Evidence is “suggestive but not sufficient” of a causal relationship between smoking and poor responses to cancer treatment, increased toxicity, and cancer recurrence, adding weight to McAfee’s call to put the highest priority on getting smokers to quit if they are about to undergo treatment.
The report evaluated 16 studies that examined whether cigarette smoking affects patients’ response to cancer therapy, and found that in 72% of the studies, smoking had a statistically significant association with a worse response. Of 82 studies examining the relationship between smoking and increased toxicity, 80% found that smoking made treatment more toxic. In 49 studies that included a category of “current smoking,” the association with increased toxicity was even higher, at 88%.3
While major groups, including ASCO, have called for increased efforts to help patients with cancer quit smoking, the SGR raises the bar with provocative questions: Do the optimal approaches to treat cancer differ in patients who are current smokers compared with nonsmokers?
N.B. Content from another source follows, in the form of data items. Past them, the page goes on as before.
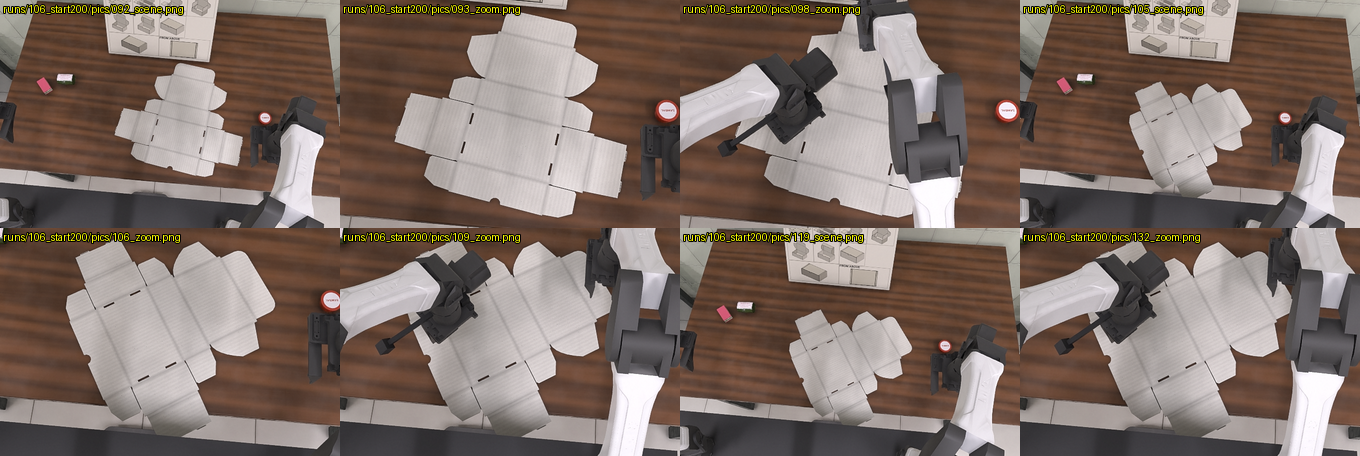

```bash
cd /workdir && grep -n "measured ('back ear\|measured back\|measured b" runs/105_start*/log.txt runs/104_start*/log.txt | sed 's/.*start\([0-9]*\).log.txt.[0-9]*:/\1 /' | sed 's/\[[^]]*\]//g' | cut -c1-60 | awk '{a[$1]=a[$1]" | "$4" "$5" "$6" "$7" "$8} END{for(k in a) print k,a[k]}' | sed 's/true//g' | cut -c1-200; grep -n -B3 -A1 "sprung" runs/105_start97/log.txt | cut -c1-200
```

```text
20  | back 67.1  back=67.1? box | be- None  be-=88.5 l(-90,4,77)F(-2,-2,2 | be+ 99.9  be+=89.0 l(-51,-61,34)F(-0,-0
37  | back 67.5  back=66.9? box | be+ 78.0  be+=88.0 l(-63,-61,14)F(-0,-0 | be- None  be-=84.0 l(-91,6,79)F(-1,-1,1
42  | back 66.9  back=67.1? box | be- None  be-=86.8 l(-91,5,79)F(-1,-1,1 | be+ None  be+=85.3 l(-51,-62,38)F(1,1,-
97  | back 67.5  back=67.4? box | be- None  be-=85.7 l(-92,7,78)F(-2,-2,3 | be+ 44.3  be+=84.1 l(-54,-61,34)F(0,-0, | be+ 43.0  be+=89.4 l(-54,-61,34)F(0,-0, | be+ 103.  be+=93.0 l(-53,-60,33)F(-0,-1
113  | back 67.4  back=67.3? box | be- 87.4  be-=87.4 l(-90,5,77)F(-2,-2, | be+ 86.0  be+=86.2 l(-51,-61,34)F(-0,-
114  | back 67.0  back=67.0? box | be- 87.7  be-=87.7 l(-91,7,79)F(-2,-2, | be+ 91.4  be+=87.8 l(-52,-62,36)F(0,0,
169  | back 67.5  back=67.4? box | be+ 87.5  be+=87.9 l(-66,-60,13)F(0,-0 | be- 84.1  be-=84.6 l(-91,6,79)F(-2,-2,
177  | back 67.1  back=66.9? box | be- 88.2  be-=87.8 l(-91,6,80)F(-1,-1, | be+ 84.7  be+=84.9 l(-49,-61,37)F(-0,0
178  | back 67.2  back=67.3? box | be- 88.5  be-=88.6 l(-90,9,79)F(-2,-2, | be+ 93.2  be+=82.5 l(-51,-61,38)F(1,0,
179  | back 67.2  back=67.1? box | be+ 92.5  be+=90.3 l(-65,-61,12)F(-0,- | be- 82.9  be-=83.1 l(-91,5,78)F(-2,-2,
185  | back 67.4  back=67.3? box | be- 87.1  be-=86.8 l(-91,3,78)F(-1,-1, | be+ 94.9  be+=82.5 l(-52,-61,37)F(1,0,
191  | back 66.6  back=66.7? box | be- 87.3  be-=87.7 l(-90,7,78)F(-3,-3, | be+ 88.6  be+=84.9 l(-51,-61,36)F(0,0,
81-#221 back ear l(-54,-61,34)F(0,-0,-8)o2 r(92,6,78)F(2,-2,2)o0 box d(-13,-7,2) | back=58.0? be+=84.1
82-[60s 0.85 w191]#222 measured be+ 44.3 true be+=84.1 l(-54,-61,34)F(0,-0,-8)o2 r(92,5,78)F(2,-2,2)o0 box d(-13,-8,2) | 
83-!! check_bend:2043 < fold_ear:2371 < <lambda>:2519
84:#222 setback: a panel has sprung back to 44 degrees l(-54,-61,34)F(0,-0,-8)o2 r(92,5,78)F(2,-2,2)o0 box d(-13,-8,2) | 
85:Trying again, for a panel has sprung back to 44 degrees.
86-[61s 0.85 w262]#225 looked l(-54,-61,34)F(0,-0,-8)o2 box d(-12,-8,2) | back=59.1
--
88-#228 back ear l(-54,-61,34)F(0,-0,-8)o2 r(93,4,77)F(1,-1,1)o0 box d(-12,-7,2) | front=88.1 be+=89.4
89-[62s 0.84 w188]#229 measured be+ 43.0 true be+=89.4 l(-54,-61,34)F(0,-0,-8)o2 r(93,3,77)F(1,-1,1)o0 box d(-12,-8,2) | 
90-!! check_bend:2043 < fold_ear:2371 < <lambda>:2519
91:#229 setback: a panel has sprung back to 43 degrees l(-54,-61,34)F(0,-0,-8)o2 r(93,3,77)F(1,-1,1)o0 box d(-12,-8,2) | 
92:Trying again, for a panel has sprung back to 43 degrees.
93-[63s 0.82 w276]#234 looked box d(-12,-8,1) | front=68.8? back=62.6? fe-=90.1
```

And, is it better to make smoking cessation an initial priority before implementing the patient’s cancer treatment regimen?3
“This needs to be a serious discussion,” said McAfee. The nation still loses more than 400,000 lives each year due to smoking, a statistic he said “would not be tolerated” if the offending substance were something other than cigarettes. Americans moved quickly to remove threats like asbestos and lead paint, yet tobacco remains part of the landscape.
“It didn’t take 50 years to remove lead paint,” he said. “This shouldn’t take another 50 years.”